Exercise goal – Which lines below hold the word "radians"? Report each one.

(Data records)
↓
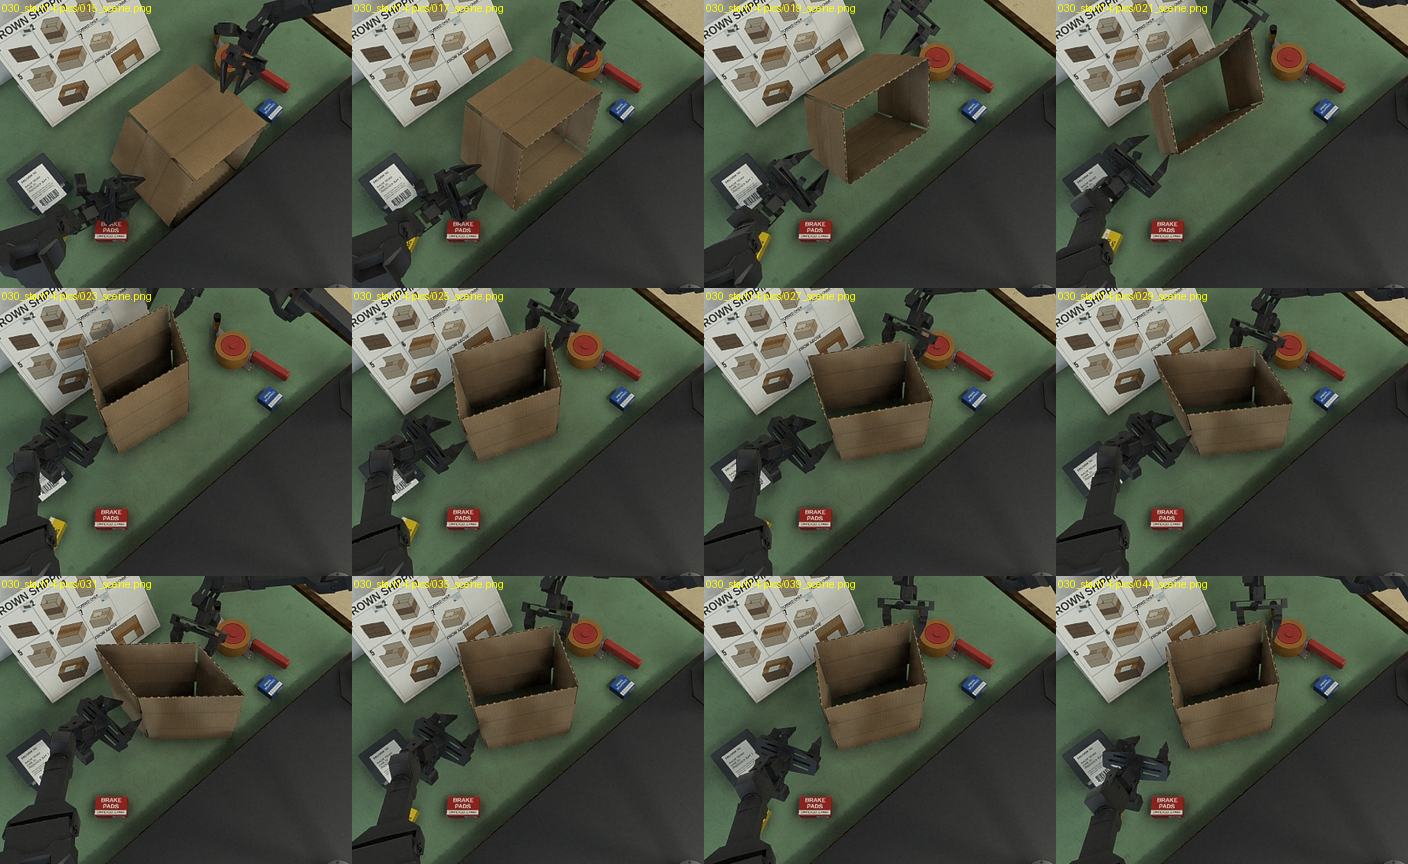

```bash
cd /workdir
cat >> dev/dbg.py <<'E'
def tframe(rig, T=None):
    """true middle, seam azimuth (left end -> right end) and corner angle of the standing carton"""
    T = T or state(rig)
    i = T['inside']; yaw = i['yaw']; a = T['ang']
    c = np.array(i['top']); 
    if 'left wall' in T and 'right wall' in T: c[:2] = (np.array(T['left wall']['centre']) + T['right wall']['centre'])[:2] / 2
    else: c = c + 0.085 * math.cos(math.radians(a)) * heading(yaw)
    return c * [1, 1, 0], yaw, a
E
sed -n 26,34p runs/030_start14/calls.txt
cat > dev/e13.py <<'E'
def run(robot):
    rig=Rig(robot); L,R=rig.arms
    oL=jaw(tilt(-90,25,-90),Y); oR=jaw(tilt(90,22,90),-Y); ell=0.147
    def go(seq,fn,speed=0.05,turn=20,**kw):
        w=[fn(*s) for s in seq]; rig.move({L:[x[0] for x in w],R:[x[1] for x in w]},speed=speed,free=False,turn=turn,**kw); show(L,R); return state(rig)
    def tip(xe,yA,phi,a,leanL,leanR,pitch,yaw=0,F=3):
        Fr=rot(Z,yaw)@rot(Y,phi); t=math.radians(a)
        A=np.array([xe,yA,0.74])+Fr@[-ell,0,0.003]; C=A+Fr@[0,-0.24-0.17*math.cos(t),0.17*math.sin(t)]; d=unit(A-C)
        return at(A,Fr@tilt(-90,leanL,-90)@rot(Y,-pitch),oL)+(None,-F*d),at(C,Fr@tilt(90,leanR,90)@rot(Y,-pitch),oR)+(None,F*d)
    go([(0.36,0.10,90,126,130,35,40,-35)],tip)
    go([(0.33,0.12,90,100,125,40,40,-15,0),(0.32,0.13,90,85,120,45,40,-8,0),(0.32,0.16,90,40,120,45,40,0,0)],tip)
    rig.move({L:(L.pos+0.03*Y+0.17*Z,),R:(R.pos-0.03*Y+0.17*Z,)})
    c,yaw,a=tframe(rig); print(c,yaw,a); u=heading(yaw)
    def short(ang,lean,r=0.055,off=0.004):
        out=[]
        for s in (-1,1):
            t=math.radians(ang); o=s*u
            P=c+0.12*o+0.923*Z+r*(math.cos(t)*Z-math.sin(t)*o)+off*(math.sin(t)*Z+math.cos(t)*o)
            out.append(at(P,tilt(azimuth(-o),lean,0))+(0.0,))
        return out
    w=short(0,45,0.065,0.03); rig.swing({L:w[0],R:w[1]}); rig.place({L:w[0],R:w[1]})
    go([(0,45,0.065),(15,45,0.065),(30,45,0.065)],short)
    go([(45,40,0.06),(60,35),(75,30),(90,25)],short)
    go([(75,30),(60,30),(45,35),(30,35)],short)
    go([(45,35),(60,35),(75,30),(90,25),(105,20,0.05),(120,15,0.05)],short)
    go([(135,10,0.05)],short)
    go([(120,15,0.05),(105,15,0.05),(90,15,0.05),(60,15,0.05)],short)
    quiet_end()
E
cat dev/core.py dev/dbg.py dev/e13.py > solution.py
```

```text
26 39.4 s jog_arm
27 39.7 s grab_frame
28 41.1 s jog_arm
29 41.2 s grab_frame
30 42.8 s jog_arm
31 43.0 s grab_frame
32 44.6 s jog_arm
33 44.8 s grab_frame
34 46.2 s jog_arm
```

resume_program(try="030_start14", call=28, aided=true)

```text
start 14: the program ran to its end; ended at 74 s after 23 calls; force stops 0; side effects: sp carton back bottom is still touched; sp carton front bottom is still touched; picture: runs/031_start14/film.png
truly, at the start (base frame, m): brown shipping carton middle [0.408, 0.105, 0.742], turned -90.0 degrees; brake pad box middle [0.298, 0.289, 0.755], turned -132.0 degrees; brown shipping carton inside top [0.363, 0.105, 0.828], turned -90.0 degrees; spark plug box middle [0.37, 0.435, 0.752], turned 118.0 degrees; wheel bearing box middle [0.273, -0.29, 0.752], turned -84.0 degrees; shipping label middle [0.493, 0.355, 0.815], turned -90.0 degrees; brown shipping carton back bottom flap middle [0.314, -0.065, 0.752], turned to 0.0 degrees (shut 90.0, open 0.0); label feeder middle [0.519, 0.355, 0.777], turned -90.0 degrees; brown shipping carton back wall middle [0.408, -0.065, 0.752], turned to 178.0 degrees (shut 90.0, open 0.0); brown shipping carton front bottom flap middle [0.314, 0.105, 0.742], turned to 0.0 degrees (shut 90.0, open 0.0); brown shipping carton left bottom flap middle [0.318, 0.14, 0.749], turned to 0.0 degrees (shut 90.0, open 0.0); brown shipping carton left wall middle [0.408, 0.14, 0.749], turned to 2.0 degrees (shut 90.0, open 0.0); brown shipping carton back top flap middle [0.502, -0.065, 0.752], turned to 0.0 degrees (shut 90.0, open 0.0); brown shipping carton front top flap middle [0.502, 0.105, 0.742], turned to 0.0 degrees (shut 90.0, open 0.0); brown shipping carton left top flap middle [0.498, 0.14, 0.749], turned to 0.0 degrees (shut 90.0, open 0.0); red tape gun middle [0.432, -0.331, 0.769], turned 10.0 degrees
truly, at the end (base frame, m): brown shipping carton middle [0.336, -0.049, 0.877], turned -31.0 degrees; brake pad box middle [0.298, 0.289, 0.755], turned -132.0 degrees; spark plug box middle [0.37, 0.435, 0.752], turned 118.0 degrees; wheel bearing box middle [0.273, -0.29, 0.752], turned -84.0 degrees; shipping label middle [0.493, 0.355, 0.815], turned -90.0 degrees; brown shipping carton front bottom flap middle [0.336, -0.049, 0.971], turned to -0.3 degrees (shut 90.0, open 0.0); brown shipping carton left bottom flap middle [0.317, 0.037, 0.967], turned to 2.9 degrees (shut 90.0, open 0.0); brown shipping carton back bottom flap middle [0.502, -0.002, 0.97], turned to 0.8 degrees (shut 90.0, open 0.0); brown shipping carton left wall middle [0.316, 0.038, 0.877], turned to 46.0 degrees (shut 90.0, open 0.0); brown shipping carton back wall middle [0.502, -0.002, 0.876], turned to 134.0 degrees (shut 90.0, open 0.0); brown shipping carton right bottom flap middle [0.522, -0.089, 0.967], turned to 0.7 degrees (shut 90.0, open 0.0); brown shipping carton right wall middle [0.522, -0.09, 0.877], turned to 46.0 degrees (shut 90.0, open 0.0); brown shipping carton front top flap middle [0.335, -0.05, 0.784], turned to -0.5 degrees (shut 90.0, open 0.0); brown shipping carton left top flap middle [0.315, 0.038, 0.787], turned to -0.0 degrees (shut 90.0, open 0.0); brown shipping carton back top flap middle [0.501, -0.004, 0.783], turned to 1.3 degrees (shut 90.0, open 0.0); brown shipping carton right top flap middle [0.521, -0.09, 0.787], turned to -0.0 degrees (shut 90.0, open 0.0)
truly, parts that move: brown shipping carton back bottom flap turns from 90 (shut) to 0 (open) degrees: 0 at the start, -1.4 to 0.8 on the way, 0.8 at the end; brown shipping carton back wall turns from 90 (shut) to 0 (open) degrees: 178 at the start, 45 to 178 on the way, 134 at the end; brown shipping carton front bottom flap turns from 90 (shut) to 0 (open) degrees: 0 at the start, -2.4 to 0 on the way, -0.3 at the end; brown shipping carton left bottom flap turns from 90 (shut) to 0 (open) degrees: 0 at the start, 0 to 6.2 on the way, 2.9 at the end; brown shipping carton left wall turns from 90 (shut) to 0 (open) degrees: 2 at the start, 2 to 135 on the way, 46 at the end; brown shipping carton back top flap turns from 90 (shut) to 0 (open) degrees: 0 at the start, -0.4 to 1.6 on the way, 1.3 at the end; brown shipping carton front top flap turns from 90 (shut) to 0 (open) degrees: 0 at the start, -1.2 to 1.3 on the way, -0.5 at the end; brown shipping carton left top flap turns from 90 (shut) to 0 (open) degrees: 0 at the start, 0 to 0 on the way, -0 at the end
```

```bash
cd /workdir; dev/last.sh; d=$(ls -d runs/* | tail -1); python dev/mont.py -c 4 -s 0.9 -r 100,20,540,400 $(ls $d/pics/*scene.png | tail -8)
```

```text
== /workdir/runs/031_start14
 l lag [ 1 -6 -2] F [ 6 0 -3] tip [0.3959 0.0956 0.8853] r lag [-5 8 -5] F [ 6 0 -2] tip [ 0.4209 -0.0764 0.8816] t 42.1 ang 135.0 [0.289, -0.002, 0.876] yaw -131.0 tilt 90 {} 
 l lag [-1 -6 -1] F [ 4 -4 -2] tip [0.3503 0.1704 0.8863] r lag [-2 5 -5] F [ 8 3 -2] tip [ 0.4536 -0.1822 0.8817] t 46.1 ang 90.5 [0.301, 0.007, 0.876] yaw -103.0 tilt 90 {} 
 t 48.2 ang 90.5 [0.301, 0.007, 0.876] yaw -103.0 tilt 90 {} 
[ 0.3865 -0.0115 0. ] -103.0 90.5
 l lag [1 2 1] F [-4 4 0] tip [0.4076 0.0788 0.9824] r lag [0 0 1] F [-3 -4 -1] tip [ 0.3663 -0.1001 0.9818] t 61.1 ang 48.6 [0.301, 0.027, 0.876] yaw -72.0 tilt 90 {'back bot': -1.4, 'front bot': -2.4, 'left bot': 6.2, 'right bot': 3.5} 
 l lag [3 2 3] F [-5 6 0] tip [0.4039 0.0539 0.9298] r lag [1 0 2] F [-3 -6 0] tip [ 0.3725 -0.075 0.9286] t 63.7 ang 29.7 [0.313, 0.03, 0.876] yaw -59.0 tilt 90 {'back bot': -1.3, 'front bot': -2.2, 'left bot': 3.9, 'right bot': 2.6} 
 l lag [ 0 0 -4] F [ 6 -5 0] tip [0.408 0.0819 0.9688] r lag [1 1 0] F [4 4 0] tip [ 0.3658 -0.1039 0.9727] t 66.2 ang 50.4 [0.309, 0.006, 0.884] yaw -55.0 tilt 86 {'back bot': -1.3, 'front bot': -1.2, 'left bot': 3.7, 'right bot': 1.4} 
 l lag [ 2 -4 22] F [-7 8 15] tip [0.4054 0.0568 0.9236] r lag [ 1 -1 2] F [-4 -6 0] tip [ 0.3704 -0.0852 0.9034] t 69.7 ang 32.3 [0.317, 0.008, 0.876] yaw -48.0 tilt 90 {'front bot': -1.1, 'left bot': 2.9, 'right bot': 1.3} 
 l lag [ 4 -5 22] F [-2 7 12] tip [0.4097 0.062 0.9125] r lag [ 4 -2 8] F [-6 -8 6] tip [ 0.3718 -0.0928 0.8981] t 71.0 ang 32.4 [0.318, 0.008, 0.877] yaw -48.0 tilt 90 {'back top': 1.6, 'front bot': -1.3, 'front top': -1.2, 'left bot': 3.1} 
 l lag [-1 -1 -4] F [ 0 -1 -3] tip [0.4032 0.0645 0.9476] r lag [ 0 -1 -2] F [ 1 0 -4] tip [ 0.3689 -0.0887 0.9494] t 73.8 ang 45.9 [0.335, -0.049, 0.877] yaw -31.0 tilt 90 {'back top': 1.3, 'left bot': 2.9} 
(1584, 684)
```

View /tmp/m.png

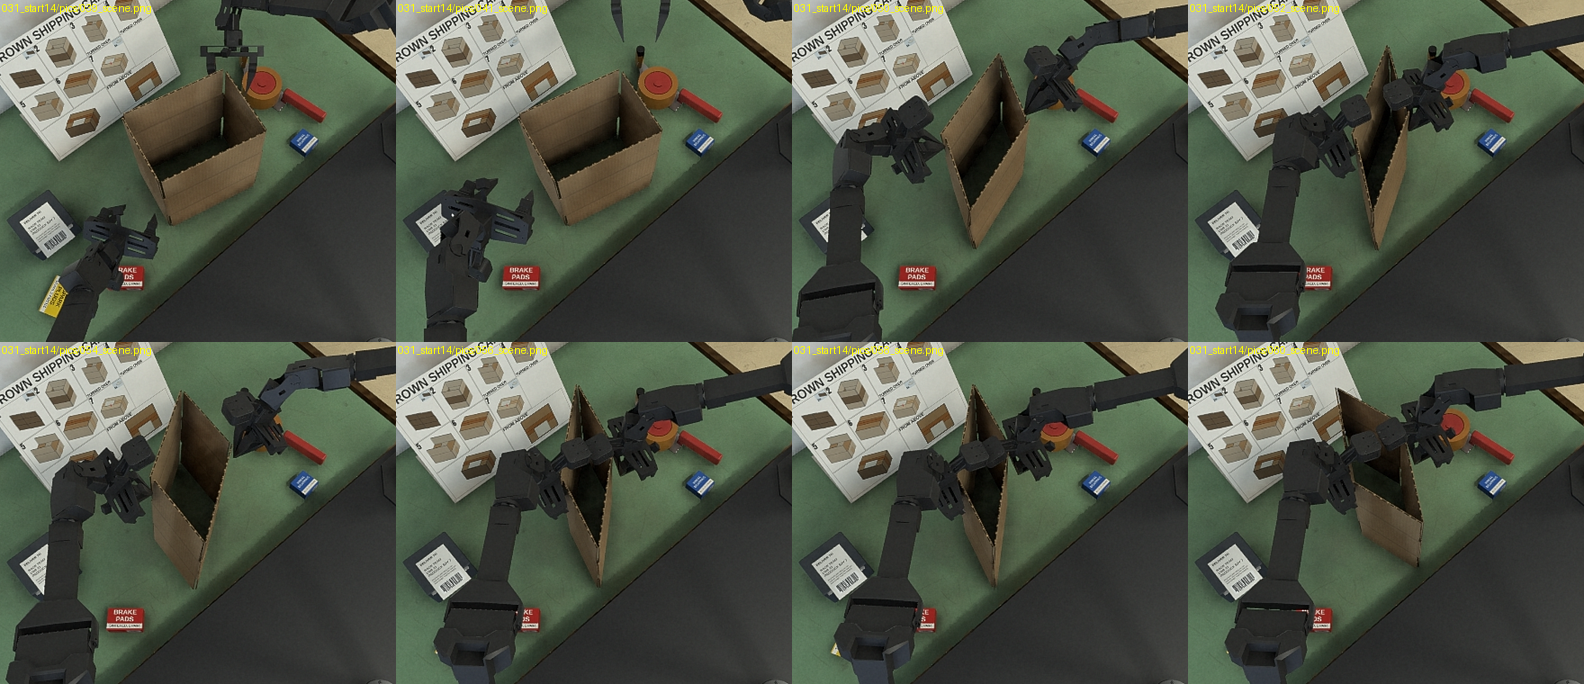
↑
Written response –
    else: c = c + 0.085 * math.cos(math.radians(a)) * heading(yaw)
        Fr=rot(Z,yaw)@rot(Y,phi); t=math.radians(a)
            t=math.radians(ang); o=s*u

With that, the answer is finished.